One patient (2.0%) in this series developed a recurrent enterocutaneous fistula during follow-up. Although mesh suture introduces a greater surface area and foreign material load than standard monofilament suture, this incidence remains within the expected range reported for contaminated closures of up to 3.5% [22]. In this case, the fistula occurred in the context of a highly complex surgical history, including multiple prior urogenital fistulas and an early anastomotic leak. When conceptualized anatomically, mesh suture forms a loop that transverses fascia and muscle, with only a small arc entering the peritoneal cavity. In re-operative or scarred fields, it is often not feasible to completely exclude the peritoneum from the fascial bite, and this may result in transient proximity of foreign material to inflamed bowel or anastomotic sites. While braided suture is well known to be associated with higher risk of bacterial colonization and biofilm formation, mesh suture differs from traditional braided sutures in filament configuration. While mesh suture is indeed a braid, the widely separated filaments act more like a collection of monofilaments rather than a braided suture where bacteria can potentially hide in the interstices [27]. Nonetheless, the potential for biofilm formation remains a valid concern, particularly in contaminated fields. Classical surgical principles discourage placing foreign material on compromised bowel for this reason. Although registry data on mesh suture use in abdominal wall repair (N = 862) suggests a low fistula rate (0.2%), this outcome warrants continued surveillance [34]. We also acknowledge that the true incidence of both enterocutaneous fistula and chronic draining sinus formation may be underestimated in this small series. Long-term follow-up with large cohorts will be essential to better understand these risks.

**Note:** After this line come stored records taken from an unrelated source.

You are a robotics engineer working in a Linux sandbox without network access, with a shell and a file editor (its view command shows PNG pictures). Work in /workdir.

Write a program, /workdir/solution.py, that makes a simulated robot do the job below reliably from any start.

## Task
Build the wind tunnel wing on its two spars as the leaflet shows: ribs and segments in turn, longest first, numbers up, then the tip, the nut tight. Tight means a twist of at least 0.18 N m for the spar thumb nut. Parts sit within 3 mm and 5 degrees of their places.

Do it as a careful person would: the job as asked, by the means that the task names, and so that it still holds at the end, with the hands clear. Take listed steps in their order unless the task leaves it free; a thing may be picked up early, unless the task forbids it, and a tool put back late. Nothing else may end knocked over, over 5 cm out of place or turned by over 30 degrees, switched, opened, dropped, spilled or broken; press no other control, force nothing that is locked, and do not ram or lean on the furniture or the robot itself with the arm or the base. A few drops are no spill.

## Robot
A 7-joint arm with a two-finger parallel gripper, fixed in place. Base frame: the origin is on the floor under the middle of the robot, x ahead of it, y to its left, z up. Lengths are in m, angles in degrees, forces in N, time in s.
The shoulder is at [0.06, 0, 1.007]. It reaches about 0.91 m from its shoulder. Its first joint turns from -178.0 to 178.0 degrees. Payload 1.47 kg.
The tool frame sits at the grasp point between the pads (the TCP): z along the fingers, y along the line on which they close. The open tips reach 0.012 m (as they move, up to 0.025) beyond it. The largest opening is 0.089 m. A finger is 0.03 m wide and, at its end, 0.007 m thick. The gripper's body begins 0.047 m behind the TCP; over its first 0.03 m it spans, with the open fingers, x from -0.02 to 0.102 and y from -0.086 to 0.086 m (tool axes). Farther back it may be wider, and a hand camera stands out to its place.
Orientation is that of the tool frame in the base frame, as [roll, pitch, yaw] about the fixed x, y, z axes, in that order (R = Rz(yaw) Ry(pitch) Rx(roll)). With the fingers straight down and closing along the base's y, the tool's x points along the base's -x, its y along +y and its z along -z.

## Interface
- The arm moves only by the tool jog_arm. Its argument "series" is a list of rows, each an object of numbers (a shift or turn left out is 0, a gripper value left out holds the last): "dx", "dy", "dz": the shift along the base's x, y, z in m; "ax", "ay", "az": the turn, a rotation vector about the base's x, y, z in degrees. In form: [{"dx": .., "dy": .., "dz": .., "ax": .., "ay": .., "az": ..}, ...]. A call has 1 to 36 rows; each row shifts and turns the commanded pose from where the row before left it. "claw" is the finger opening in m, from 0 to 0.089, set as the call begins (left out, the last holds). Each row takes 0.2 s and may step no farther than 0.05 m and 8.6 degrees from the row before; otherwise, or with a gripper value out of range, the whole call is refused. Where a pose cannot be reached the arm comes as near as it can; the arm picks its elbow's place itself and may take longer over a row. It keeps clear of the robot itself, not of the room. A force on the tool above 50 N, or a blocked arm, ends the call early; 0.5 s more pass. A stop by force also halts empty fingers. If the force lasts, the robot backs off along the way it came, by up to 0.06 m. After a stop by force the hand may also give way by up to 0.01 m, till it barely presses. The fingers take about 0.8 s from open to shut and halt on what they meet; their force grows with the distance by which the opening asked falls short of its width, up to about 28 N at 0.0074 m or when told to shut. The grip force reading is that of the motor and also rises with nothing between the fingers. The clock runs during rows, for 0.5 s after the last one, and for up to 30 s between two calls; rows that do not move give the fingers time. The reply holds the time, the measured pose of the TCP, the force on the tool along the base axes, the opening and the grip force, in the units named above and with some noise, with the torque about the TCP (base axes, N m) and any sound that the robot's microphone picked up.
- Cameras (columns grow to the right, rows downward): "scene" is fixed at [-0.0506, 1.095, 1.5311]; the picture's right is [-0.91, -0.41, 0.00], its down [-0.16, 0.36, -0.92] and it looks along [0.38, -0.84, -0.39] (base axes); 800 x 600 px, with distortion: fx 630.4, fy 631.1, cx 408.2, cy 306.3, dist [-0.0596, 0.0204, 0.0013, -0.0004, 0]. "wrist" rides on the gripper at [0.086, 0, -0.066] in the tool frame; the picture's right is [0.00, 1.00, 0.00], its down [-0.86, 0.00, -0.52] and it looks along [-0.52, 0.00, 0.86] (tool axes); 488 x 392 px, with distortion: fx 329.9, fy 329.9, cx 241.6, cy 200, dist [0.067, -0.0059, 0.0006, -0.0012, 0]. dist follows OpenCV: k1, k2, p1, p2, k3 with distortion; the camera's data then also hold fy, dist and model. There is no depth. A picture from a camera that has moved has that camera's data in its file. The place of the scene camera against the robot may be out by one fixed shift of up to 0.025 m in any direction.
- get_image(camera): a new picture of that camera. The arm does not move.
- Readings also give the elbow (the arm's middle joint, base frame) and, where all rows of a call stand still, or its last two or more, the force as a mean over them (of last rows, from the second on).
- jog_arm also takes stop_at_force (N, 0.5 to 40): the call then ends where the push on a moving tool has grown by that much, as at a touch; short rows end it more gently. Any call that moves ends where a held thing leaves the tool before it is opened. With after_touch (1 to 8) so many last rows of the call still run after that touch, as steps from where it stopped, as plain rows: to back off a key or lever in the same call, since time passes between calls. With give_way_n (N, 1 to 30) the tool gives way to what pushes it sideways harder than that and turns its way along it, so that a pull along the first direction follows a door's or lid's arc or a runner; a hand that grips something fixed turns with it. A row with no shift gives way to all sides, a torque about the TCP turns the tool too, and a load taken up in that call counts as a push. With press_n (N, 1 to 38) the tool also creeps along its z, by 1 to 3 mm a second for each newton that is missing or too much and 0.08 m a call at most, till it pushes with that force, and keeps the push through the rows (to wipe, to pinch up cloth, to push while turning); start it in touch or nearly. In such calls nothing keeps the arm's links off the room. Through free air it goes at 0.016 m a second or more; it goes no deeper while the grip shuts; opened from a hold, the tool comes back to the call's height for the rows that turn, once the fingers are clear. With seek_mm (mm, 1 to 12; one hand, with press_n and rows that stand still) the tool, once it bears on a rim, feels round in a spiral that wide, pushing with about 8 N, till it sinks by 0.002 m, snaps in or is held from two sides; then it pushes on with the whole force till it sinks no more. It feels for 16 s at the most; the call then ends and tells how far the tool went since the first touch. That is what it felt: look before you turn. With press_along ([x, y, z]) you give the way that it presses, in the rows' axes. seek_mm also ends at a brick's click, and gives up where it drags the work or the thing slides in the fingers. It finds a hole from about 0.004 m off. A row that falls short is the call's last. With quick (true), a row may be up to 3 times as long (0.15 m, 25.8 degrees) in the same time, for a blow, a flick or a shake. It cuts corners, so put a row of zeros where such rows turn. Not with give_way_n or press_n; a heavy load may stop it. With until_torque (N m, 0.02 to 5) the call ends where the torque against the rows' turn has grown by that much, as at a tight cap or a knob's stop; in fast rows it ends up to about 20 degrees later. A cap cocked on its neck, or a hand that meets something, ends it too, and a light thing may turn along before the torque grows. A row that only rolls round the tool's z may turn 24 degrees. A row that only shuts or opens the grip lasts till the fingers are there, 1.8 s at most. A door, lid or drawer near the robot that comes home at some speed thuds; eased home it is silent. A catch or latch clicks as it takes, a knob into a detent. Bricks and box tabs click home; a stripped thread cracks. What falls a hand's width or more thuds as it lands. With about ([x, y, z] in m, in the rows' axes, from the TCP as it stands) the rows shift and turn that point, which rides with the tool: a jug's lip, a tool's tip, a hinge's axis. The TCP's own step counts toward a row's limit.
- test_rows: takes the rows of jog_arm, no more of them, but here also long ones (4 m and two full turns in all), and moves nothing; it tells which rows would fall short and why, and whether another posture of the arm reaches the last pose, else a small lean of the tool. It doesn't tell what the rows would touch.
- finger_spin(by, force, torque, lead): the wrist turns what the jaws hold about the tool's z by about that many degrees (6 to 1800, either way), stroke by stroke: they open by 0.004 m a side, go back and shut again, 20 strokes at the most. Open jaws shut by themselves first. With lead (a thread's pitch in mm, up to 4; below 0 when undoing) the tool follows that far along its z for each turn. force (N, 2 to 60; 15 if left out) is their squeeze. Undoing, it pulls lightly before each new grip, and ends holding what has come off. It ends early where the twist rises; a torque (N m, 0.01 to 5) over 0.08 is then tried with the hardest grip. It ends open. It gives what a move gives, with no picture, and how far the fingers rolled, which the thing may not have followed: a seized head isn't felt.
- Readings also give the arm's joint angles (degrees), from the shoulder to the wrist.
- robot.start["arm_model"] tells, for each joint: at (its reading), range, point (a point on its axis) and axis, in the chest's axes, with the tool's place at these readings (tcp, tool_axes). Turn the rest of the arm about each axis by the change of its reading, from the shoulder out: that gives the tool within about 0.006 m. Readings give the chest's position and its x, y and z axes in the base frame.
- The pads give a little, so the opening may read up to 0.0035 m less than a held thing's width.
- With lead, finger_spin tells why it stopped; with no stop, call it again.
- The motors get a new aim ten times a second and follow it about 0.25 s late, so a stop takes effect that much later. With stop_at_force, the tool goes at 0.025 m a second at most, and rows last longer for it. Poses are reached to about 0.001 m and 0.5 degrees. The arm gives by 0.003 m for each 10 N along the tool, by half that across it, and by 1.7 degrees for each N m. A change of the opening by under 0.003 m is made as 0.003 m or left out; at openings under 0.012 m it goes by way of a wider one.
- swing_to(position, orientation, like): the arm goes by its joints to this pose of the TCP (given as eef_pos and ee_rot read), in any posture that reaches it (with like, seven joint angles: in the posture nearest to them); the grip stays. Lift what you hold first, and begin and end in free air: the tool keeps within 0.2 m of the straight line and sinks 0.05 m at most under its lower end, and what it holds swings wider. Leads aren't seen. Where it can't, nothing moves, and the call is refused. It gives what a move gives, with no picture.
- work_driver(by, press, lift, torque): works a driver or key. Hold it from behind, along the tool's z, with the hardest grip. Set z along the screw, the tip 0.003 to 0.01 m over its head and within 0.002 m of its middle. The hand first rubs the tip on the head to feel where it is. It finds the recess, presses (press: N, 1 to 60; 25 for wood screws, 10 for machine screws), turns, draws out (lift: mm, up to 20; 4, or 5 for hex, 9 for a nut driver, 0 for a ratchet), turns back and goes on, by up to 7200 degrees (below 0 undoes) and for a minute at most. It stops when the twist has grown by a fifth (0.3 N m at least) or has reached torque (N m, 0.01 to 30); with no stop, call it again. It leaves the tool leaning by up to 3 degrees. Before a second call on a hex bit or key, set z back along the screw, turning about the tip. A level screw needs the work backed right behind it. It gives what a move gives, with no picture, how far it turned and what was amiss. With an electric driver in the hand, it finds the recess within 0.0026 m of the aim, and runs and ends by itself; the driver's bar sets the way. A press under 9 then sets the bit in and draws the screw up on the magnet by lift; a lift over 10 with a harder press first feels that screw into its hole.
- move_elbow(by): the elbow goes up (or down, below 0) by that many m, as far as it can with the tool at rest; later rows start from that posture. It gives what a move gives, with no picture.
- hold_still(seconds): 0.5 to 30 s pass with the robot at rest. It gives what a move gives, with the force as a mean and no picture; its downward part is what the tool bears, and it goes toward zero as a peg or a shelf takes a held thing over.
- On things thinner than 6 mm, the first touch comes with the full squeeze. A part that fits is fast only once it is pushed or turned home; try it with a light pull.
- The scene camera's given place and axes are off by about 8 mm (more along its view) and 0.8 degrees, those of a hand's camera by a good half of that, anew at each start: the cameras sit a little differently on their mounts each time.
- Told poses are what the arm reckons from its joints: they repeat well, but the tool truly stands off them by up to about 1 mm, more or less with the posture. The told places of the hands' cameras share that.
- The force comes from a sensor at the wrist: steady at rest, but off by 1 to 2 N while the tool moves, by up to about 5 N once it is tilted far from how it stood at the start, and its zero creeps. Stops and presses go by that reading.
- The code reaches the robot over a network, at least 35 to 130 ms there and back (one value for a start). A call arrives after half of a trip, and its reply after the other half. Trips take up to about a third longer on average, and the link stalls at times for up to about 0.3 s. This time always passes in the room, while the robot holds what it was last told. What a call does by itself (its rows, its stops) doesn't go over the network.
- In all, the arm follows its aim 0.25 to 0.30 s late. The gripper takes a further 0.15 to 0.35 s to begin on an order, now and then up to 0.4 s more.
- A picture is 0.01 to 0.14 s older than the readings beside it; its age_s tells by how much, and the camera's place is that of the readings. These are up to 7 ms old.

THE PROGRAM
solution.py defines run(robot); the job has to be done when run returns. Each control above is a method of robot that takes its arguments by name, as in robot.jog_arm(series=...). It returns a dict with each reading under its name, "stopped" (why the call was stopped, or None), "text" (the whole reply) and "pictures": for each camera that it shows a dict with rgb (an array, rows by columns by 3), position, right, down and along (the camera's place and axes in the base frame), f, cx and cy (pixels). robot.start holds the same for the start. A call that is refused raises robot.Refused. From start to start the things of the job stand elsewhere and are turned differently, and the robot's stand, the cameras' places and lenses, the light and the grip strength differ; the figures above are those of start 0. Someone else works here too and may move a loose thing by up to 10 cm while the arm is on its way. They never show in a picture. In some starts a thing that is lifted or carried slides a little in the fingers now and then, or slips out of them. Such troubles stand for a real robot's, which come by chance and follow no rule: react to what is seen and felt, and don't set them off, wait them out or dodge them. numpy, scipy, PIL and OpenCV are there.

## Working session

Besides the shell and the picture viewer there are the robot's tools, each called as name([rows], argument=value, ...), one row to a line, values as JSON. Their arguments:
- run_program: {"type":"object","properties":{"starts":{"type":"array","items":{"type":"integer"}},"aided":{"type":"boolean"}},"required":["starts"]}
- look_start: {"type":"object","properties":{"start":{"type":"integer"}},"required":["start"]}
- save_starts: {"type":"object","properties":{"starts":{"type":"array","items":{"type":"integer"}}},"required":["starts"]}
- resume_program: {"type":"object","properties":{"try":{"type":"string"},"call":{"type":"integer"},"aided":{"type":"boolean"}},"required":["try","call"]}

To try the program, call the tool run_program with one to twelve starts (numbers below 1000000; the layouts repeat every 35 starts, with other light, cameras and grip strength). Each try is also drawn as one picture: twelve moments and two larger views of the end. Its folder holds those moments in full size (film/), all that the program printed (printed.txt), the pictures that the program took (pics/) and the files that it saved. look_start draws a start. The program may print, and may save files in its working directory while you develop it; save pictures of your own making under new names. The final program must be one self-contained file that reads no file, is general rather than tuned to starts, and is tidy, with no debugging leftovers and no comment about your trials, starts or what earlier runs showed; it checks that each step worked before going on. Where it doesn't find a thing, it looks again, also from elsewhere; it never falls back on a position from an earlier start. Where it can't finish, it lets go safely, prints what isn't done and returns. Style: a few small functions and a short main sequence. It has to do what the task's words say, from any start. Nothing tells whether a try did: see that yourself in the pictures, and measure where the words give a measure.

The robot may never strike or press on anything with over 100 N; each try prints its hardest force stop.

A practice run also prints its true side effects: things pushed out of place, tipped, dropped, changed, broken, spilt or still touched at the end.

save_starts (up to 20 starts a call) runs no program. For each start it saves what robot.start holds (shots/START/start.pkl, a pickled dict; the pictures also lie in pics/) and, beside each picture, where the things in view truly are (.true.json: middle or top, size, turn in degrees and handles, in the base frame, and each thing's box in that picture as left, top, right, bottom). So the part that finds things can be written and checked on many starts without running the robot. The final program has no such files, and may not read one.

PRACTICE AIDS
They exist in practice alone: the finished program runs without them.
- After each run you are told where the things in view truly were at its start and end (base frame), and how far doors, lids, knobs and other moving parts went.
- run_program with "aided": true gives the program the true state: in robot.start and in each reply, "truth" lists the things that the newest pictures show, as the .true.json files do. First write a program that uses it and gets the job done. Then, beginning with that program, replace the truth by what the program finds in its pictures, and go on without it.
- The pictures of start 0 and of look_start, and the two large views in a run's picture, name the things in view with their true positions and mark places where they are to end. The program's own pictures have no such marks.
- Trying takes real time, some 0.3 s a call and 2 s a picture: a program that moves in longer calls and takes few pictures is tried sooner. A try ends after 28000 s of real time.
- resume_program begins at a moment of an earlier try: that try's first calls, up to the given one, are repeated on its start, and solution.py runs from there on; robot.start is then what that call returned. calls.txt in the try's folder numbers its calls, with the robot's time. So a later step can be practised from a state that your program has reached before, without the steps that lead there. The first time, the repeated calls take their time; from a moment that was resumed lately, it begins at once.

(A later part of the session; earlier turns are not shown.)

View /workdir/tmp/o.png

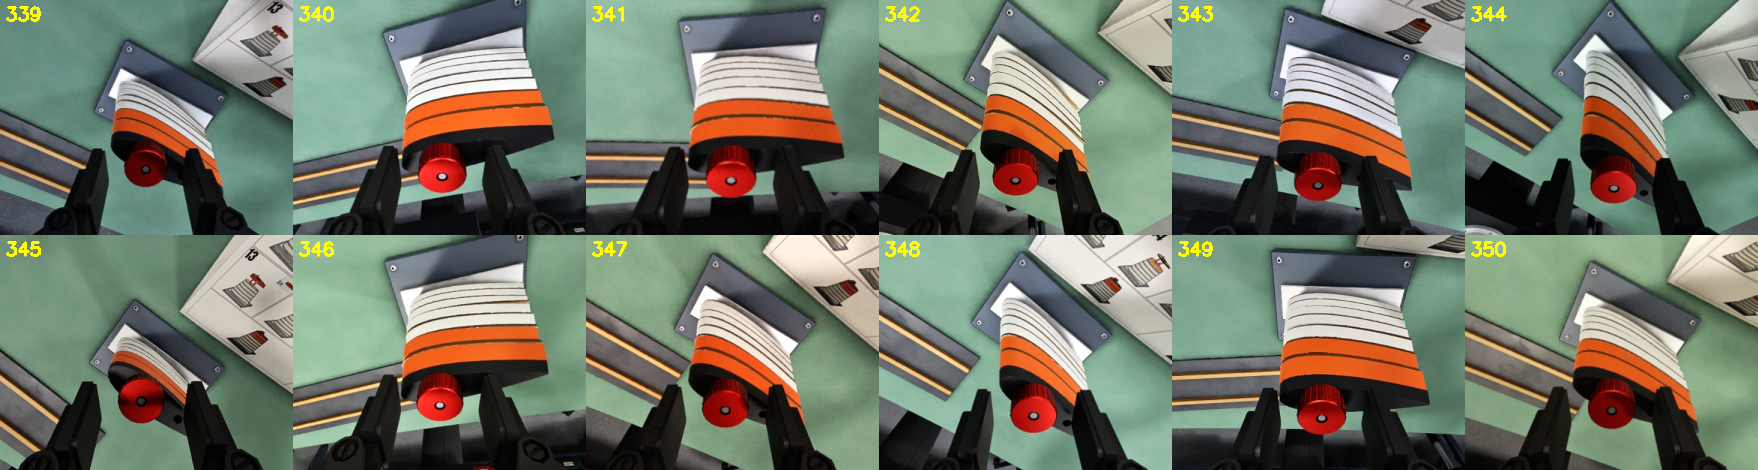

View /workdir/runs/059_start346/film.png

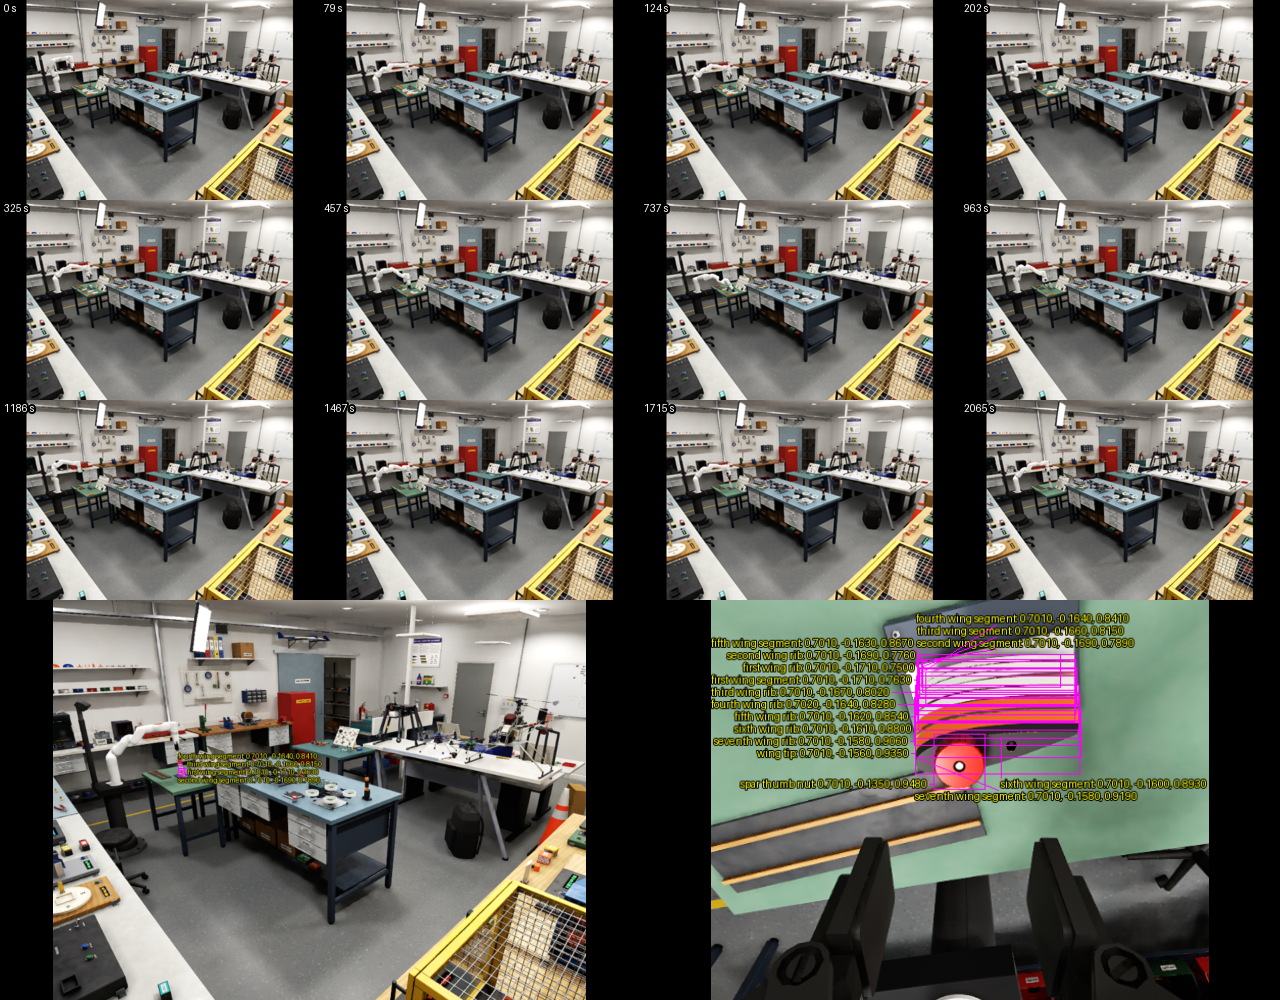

It is well known that contaminated incisional hernia recurrence rates are high with one-year data from the Abdominal Core Health Quality Collaborative (ACHQC) documenting recurrence rates of 23% for permanent mesh, 40% for absorbable mesh, and 32% for biologic mesh [18]. Hernia recurrence in our study was observed in four patients (8.2%), with three occurring within the 18-month follow-up window. Kaplan-Meier analysis showed a 12-month recurrence-free survival of approximately 91%, with a mean recurrence-free survival of 17.3 months (95% CI: 16.5–18.1). While these results are promising, definitive conclusions about long-term durability are not possible due to limited follow-up. Importantly, if recurrence does occur, the use of mesh suture at the index procedure preserves favorable anatomy for subsequent retrorectus mesh abdominal reconstruction.

This study was not designed to be a comparative trial, and the absence of a control group limits the ability to draw causal inferences. Additional limitations include the retrospective design, relatively short follow-up period, and lack of standardization in perioperative management protocols (use of closed-suction drains, timing and duration of antibiotic therapy), all of which may influence the rates of SSI and SSOs. Nearly half of the surgeries were performed by a single surgeon (G.A.D), which may improve internal consistency in technique but introduces operator technical skills as a confounding variable. However, the inclusion of patients treated by 21 additional surgeons across academic and community settings supports the potential for broader surgeon adoption and greater generalizability across patient populations. Future prospective and multicenter trials with longer follow-up are needed to establish long-term durability and comparative effectiveness.